Sublime Forum

Unexpected keyword in sublime text 3 when using a package command

#1

Introduction

I am developping a sublime text 3 package.

Suddenly, the command I am adding the the package broke. It throws every time the following error in the console:

Traceback (most recent call last):
  File "C:\Program Files\Sublime Text 3\Lib\python33\sublime_plugin.py", line 1456, in run_
    return self.run(**args)
TypeError: run() got an unexpected keyword argument 'redeploy_module'

This appears in “dirty” sublime as well as in clean state.

This happens when I add a list input handler.

This works

class ProjectNameInputHandler(sublime_plugin.TextInputHandler):
    def placeholder(self):
        return "Project's name - must already exist"

    # def next_input(self, args):
    #     if 'module' not in args:
    #         return RedeployModuleInputHandler()


# class RedeployModuleInputHandler(sublime_plugin.ListInputHandler):
#     def placeholder(self):
#         return "Module to create template for"

#     def list_items(self):
#         return [("Manager (v1)", "manager"),
#                 ("Projects (v2)", "projects")]


class RedeployJobCommand(sublime_plugin.WindowCommand):
    def run(self, project_name):

        plugin_path = str(os.path.dirname(__file__))
        template_cli = "\"{}\\template-python-cli\\cli.py\""\
            .format(plugin_path)

        folder = self.window.extract_variables()['folder']
        args = "redeployJob {}".format(project_name)
        command = "echo 'python {} {}'".format(template_cli, args)
        self.window.run_command("exec", {
            "shell_cmd": command,
            "working_dir": folder
        })

    def input(self, args):
        if 'project_name' not in args:
            return ProjectNameInputHandler()
        # elif 'module' not in args:
        #     return RedeployModuleInputHandler()

This does not work

import sublime_plugin
import os


class ProjectNameInputHandler(sublime_plugin.TextInputHandler):
    def placeholder(self):
        return "Project's name - must already exist"
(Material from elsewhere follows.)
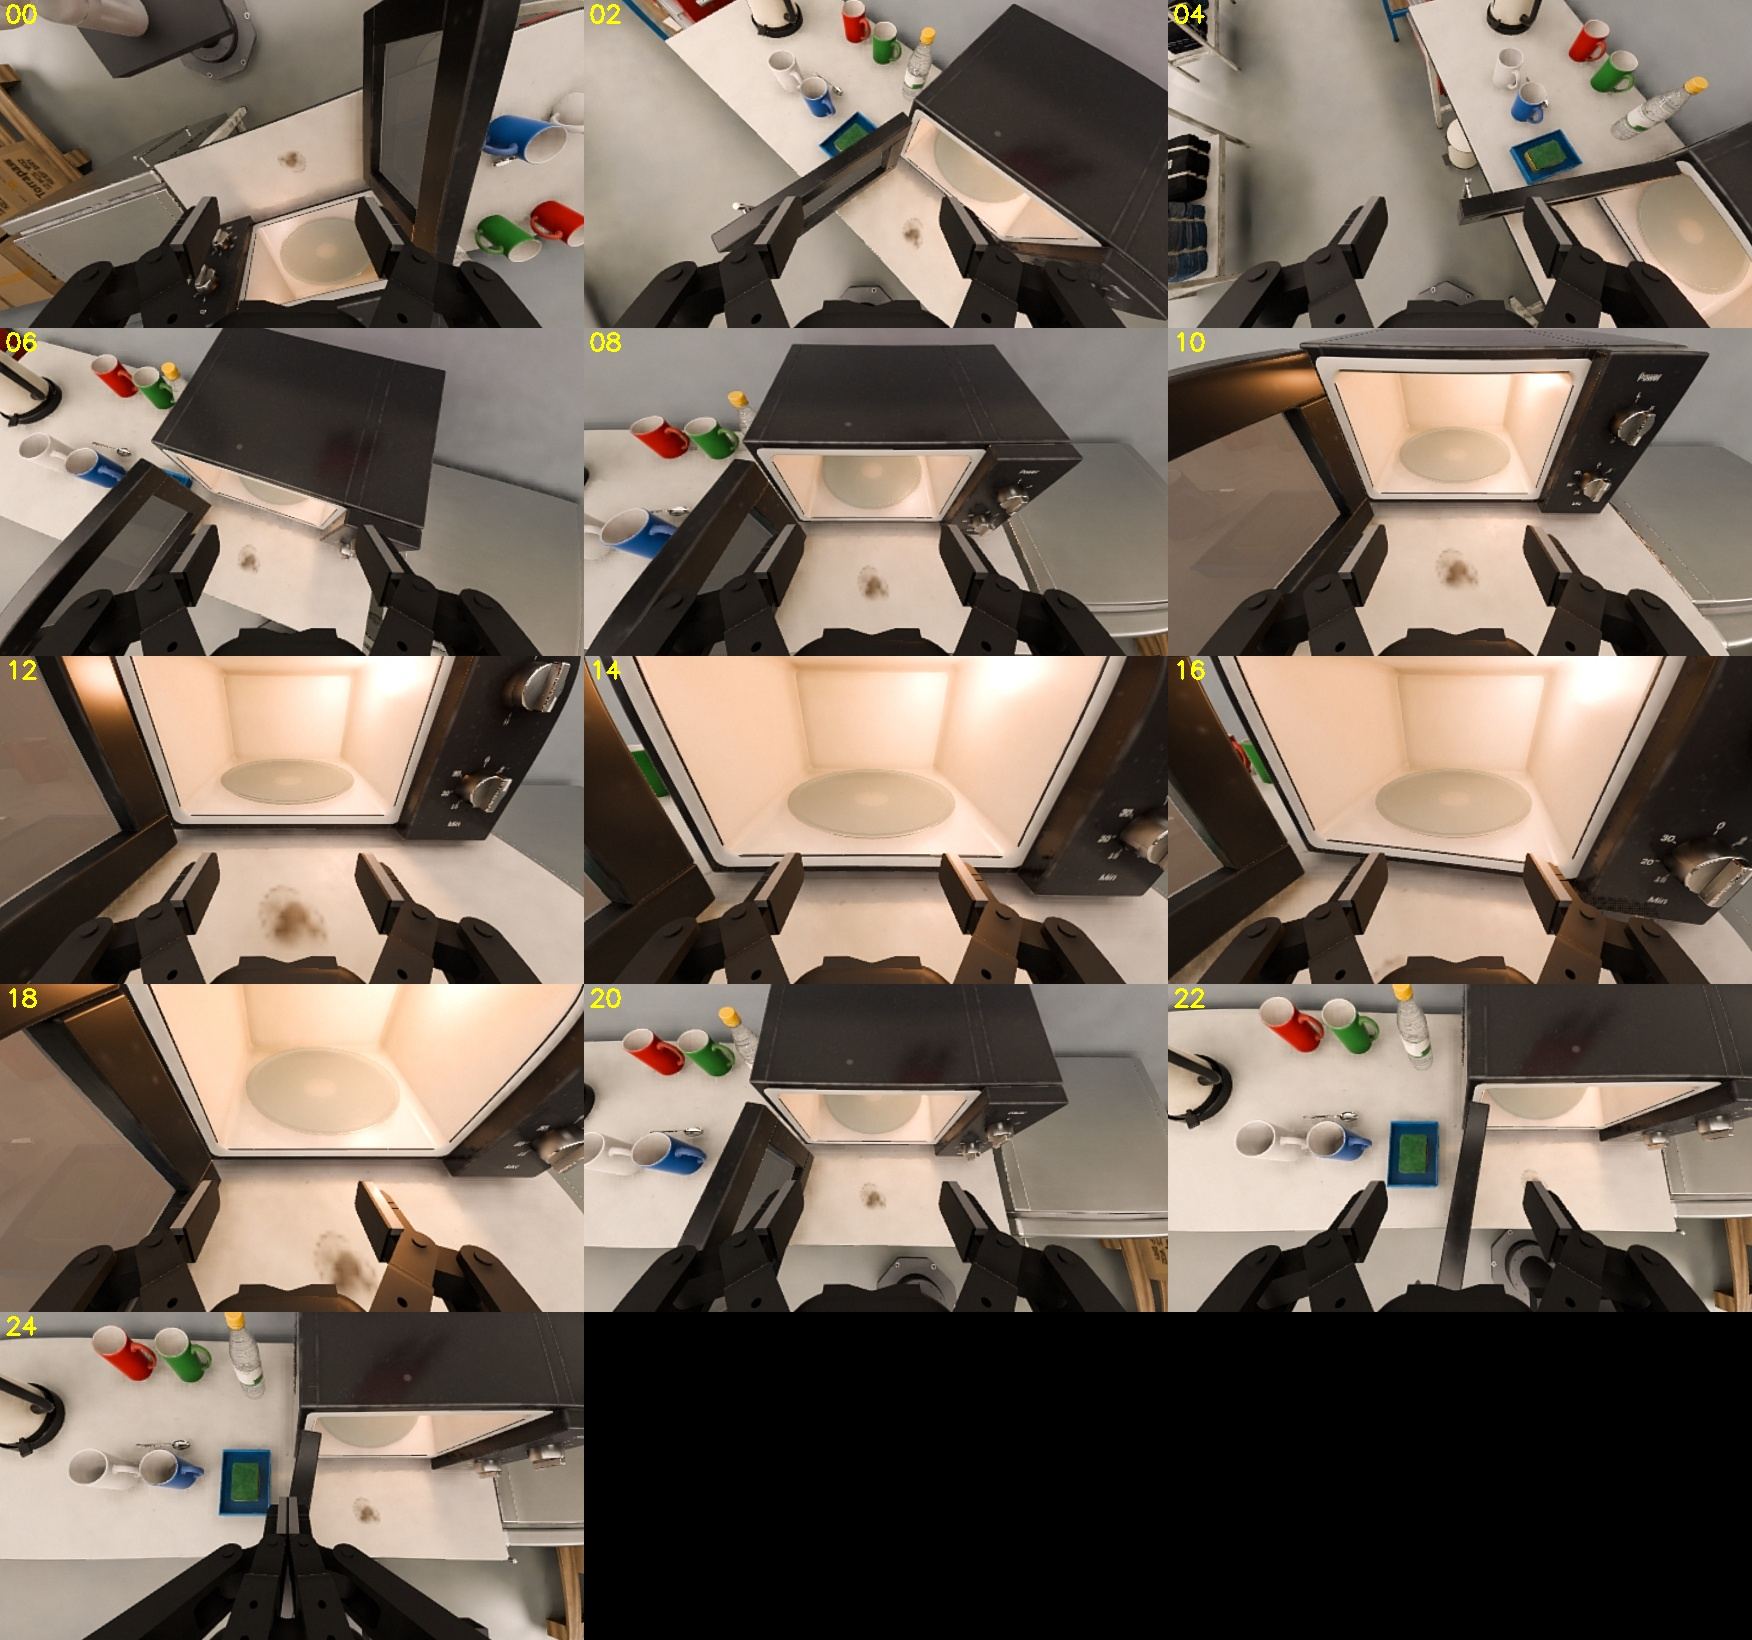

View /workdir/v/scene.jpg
    def next_input(self, args):
        if 'module' not in args:
            return RedeployModuleInputHandler()


class RedeployModuleInputHandler(sublime_plugin.ListInputHandler):
    def placeholder(self):
        return "Module to create template for"

    def list_items(self):
        return [("Manager (v1)", "manager"),
                ("Projects (v2)", "projects")]


class RedeployJobCommand(sublime_plugin.WindowCommand):
    def run(self, project_name, module):

        plugin_path = str(os.path.dirname(__file__))
        template_cli = "\"{}\\template-python-cli\\cli.py\""\
            .format(plugin_path)

        folder = self.window.extract_variables()['folder']
        args = "redeployJob {}".format(project_name)
        command = "echo 'python {} {}'".format(template_cli, args)
        self.window.run_command("exec", {
            "shell_cmd": command,
            "working_dir": folder
        })

    def input(self, args):
        if 'project_name' not in args:
            return ProjectNameInputHandler()
        elif 'module' not in args:
            return RedeployModuleInputHandler()

It throws the error described in the introduction.

I do not understand why it does that. What I am doing wrong ?

0 Likes

#2

What happens if you rename module here to redeploy_module ?

`

0 Likes

#3

That was the mistake !

The output of RedeployModuleInputHandler is given back as redeploy_module I guess (SomeTextTotoInputHandler output is generated like so: some_text_toto, am I right or is it just a coincidence ?

0 Likes

#4

The name of the Input Handler subclass is used by Sublime to determine what the name of the argument it represents is; RedeployModuleInputHandler becomes redeploy_module_input_handler which becomes redeploy_module; the name that will be used for the command argument.

The class either needs to be named the same as your expected command argument OR implement the name() method to change the default. However one would normally name it based on the argument and only implement name() if you’re going to re-use the same handler for multiple arguments.